Film bien barré avec de bonnes critiques sociales. Un plaisir pour les transitions sur les scènes telephoniques. Et la découverte de la cave est une surprise absolue. J'adore quand un film me surprends et que je ne vois pas venir un element clé.
J'ai vraiment beaucoup aimé ce film complètement délirant. Je peut comprendre qu'il ne plaise pas a tout le monde parce que il est pas vraiment politiquement correct il est plutot sarcastique alors pour quelqu'un qui aime bien le traditionnel ben ça plaît pas. Mais de mon côté je l'ai trouvé original, joyeux et extraordinaire j'ai beaucoup aimé :)
Cassius Green, jeune télémarketeur gravit les échelons que son poste lui permet d'acquérir, tandis que ses collègues initiaux se battent pour des droits salariaux plus importants. En plus de nous proposer une œuvre extrêmement contemporaine qui s'inscrit dans une actualité brûlante, la première réalisation du rappeur Boots Riley le fait de manière loufoque où se côtoient mise en scène étrange et jeux de lumières intéréssants. Sorry To Bother You puise son scénario dans une culture cinématographique importante où se mélangent le cinéma de Michel Gondry et celui de Spike Lee (Blackkklansman). Le premier film de Boots Riley joue sur un décalage évident entre le sujet épineux dont il fait l'objet et l'humour cocasse dont il est doté et qui rappelle à certains moments la série Netflix Unbreakable Kimmy Schmidt créée par Tina Fey (cf la vidéo de propagande de WorryFree). Le rapeur et jeune réalisateur de 47 ans avertit sur les dangers de la société qui amènent à une déshumanisation et à une construction identitaire établie de toute pièce par celle-ci, empêchant alors l'établissement d'une identité propre par chacun. De plus, Sorry To Bother You est un long métrage engagé dans ses moindres détails (cf : boucles d'oreilles de Détroit), qui ne plonge jamais dans l'excès et sait doser correctement avec des touches d'humour qui sont les bienvenues. En plus d'un mélange maitrisé des genres, Sorry To Bother You parvient à créer différents styles dans sa captation d'images notamment avec le stop motion présent à un certain moment du film, mais aussi lors de la vidéo d'explication de Steve Lift (Armie Hammer) filmée avec de la pâte à modeler. Deux mentions spéciales doivent être émises à l'encontre des actrices Tessa Thompson et Kate Berlant (qui n'apparait certes qu'à quatre occasions, mais dont les interventions ravissent) qui délivrent deux prestations magistrales. Boots Riley nous offre un long métrage anticapitaliste fort, puissant et extrêmement perturbant qui revient mettre en cause les genres cinématographiques déjà bien établis aujourd'hui.

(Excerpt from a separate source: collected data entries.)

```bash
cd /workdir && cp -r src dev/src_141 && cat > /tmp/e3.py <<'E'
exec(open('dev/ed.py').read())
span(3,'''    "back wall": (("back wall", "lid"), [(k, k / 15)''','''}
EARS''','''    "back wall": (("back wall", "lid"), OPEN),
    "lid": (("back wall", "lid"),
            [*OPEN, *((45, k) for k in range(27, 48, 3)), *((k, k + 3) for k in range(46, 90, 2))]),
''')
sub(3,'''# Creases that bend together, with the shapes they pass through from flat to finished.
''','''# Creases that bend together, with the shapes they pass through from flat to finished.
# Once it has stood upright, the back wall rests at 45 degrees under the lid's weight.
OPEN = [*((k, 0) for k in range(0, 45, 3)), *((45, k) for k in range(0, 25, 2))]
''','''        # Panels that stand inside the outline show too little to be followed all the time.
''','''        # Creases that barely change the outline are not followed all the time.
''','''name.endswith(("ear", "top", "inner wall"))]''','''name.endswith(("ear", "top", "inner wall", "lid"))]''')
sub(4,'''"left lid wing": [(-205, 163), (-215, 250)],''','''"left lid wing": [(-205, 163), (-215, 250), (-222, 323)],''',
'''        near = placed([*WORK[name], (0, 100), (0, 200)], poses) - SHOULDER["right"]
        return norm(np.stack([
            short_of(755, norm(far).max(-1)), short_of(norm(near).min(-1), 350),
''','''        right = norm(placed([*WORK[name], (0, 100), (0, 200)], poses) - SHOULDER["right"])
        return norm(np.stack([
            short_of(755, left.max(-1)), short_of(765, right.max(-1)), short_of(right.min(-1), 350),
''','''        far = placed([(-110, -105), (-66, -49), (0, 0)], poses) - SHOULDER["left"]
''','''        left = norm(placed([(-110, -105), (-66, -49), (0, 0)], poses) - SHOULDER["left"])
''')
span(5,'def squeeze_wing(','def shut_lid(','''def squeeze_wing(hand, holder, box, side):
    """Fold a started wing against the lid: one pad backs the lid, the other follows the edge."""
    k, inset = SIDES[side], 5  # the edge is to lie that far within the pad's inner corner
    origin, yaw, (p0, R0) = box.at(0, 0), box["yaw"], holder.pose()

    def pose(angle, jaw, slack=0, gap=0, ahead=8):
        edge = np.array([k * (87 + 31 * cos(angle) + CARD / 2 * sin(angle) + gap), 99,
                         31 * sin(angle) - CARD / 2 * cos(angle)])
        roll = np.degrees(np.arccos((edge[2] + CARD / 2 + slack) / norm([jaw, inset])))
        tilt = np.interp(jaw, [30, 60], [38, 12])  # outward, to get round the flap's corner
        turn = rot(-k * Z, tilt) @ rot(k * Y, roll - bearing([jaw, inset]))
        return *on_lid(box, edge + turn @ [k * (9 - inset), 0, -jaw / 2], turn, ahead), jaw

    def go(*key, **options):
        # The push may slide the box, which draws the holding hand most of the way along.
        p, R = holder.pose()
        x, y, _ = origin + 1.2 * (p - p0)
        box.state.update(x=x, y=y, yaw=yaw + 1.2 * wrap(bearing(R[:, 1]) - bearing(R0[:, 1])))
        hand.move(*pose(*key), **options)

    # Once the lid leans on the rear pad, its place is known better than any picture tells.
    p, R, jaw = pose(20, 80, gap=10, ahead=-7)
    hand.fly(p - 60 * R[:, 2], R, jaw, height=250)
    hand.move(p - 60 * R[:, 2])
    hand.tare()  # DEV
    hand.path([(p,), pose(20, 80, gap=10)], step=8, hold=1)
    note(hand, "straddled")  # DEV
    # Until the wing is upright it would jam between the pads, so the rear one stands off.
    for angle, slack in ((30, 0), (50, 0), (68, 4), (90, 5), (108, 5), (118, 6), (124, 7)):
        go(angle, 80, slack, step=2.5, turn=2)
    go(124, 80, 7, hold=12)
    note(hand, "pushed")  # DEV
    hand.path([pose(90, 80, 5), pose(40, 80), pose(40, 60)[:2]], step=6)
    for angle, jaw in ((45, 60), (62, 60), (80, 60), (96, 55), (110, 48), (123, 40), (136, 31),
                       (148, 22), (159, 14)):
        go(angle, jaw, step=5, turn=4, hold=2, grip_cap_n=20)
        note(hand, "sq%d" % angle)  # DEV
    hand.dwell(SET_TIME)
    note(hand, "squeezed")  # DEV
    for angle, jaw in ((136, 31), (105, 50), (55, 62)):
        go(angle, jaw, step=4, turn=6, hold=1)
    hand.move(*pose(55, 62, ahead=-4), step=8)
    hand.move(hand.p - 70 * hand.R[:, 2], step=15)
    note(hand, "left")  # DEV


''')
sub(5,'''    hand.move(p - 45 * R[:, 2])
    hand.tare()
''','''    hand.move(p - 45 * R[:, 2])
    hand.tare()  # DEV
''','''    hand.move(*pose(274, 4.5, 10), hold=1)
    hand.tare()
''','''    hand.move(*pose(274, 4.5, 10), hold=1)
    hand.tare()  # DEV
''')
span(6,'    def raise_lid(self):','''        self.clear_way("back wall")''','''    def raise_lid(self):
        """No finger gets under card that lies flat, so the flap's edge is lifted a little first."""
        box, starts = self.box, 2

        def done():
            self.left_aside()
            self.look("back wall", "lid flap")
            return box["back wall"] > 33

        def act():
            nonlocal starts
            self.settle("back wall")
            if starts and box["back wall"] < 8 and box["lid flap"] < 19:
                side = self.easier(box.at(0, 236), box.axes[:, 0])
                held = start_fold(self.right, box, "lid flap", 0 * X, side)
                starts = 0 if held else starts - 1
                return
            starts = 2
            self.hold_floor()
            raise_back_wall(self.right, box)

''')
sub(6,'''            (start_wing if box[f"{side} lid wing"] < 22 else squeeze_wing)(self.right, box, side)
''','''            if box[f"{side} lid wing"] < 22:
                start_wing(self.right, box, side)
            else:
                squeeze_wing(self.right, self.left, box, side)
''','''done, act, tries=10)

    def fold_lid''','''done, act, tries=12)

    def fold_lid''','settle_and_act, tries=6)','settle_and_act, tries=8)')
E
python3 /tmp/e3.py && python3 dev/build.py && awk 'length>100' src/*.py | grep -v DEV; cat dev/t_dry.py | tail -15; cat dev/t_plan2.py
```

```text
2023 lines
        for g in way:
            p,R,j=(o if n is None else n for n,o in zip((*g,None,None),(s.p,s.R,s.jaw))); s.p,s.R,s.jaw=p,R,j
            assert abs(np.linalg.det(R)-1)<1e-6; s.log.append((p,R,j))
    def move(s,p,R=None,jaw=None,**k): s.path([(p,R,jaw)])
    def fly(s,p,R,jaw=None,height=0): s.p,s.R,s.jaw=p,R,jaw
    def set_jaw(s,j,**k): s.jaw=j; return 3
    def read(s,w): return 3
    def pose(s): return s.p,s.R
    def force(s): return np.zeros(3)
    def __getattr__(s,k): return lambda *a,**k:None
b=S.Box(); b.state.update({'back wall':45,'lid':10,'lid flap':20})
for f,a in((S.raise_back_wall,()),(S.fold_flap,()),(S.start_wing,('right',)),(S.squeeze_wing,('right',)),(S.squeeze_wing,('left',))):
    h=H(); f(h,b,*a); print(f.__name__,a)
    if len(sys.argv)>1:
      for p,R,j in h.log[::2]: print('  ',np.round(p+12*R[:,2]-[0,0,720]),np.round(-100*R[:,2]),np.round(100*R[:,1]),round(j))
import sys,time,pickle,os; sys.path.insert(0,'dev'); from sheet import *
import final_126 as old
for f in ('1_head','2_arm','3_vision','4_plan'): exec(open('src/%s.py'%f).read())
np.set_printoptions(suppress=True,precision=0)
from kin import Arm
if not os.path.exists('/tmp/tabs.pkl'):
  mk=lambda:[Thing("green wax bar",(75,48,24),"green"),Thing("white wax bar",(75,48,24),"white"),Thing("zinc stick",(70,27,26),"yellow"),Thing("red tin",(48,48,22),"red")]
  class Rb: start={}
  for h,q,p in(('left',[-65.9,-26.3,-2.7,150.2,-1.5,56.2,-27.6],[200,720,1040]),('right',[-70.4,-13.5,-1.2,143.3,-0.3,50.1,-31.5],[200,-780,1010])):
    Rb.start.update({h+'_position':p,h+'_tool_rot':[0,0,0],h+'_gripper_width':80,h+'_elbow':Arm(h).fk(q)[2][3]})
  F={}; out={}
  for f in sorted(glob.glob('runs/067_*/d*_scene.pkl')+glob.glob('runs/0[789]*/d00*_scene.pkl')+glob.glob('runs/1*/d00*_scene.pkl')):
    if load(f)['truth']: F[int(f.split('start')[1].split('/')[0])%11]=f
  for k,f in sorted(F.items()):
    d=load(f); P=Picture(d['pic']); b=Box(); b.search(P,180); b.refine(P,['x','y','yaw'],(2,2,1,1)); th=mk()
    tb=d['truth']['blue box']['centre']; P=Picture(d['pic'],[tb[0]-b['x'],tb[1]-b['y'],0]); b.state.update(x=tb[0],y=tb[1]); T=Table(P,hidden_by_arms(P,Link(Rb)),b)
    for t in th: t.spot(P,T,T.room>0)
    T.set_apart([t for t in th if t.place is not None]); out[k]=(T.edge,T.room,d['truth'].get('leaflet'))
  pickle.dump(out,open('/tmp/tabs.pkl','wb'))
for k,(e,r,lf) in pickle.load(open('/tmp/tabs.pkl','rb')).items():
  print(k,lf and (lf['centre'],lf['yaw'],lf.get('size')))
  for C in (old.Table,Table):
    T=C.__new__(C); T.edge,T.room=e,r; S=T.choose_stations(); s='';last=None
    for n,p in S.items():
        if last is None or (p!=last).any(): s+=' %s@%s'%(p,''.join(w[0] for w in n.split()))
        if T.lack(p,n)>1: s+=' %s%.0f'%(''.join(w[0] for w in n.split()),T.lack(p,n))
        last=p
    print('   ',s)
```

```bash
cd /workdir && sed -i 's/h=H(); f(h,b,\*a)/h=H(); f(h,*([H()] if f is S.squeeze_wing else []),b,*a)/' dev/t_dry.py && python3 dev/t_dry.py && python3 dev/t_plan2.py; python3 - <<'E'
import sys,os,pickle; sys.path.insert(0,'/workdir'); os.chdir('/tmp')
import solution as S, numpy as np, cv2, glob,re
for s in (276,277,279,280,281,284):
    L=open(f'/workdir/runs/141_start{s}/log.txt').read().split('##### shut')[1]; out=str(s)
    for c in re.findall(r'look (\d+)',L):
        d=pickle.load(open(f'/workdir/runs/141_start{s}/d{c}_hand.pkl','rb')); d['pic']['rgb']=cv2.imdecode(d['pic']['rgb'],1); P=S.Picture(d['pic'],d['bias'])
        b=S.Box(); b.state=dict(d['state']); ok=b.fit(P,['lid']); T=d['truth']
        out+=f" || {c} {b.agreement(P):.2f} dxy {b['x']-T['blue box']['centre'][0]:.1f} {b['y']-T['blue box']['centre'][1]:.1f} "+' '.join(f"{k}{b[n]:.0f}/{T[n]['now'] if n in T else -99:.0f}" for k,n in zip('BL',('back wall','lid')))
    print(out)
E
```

Une réalisation et un scénario totalement décomplexés pour un discours incisif sur le capitalisme et le racisme. Lakeith Stanfield porte le film avec talent et il est très bien entouré. En prime, une performance artistique choc et déjanté. Et cerise sur le gâteau, The coup pour le générique final.
Franchement il y a de la bonne rigolade et en même temps une lucidité sur la précarité et la fragilité d'une certaine classe sociale.....ce ne sont pas des gilets jaunes mais il y a de la révolte,de l'engagement,de l'amour, et on aimerait que le libéralisme américain arrête de sniffer tout ce qui bouge!bonne séance mes lapins.